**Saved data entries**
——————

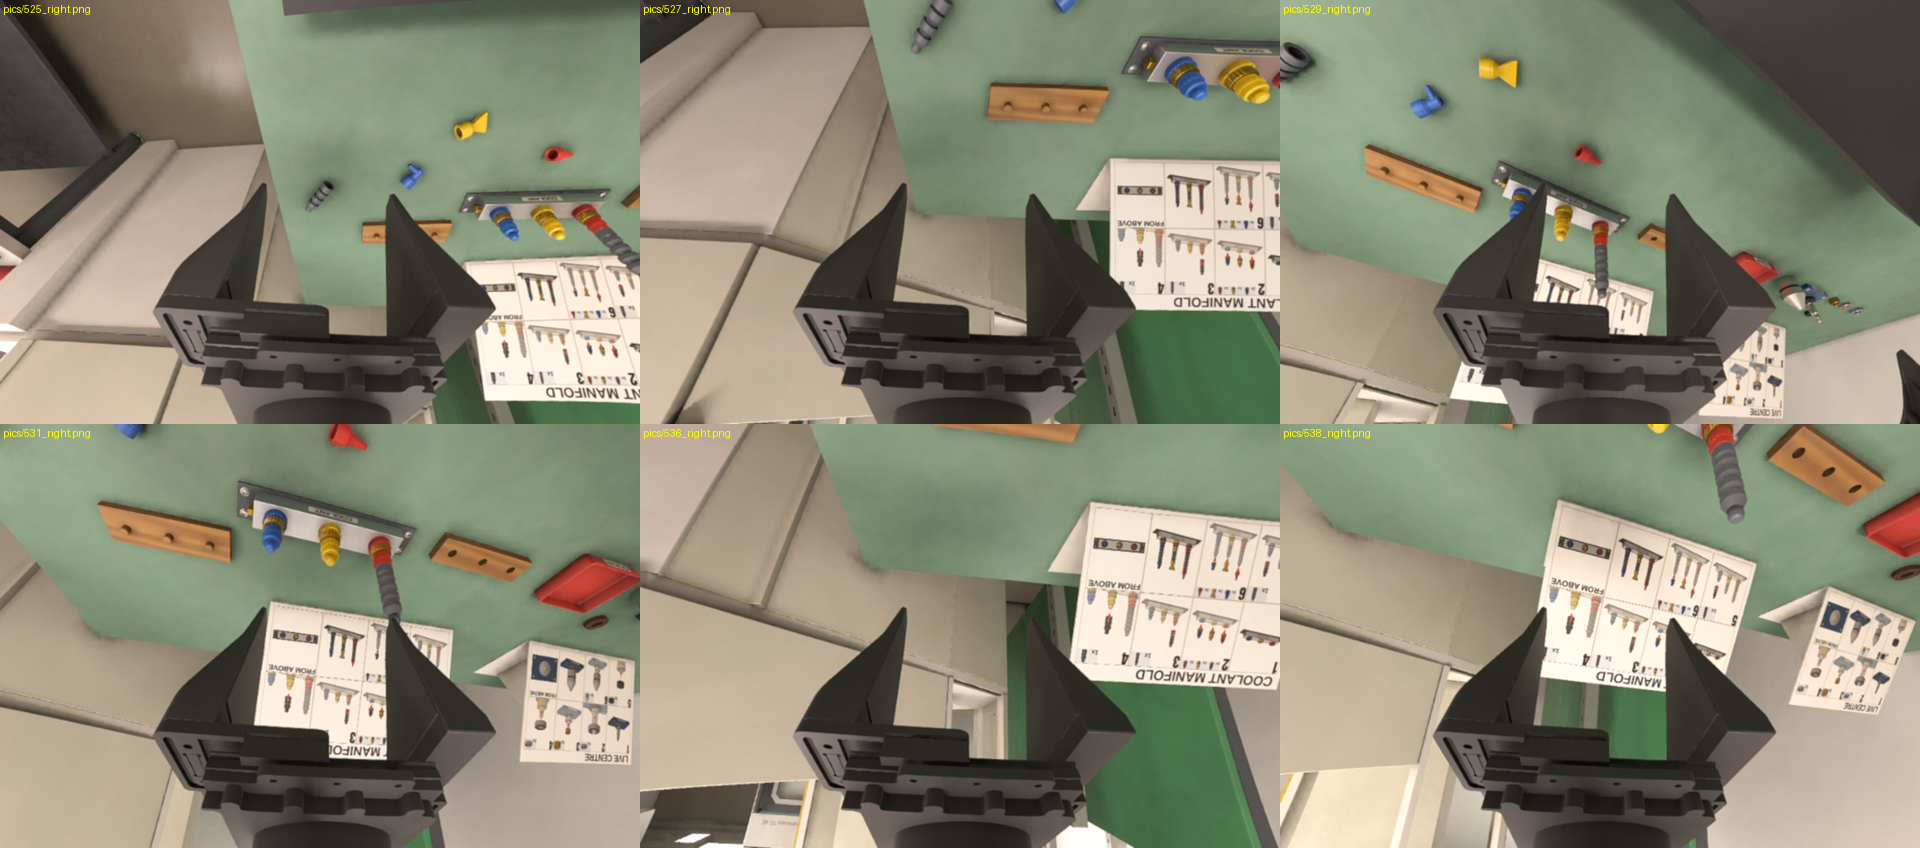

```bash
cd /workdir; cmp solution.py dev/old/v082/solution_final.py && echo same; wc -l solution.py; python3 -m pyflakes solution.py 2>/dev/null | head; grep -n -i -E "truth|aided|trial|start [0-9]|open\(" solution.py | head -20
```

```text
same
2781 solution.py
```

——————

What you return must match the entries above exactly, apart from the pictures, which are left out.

```bash
cd /workdir; cmp solution.py dev/old/v082/solution_final.py && echo same; wc -l solution.py; python3 -m pyflakes solution.py 2>/dev/null | head; grep -n -i -E "truth|aided|trial|start [0-9]|open\(" solution.py | head -20
```

```text
same
2781 solution.py
```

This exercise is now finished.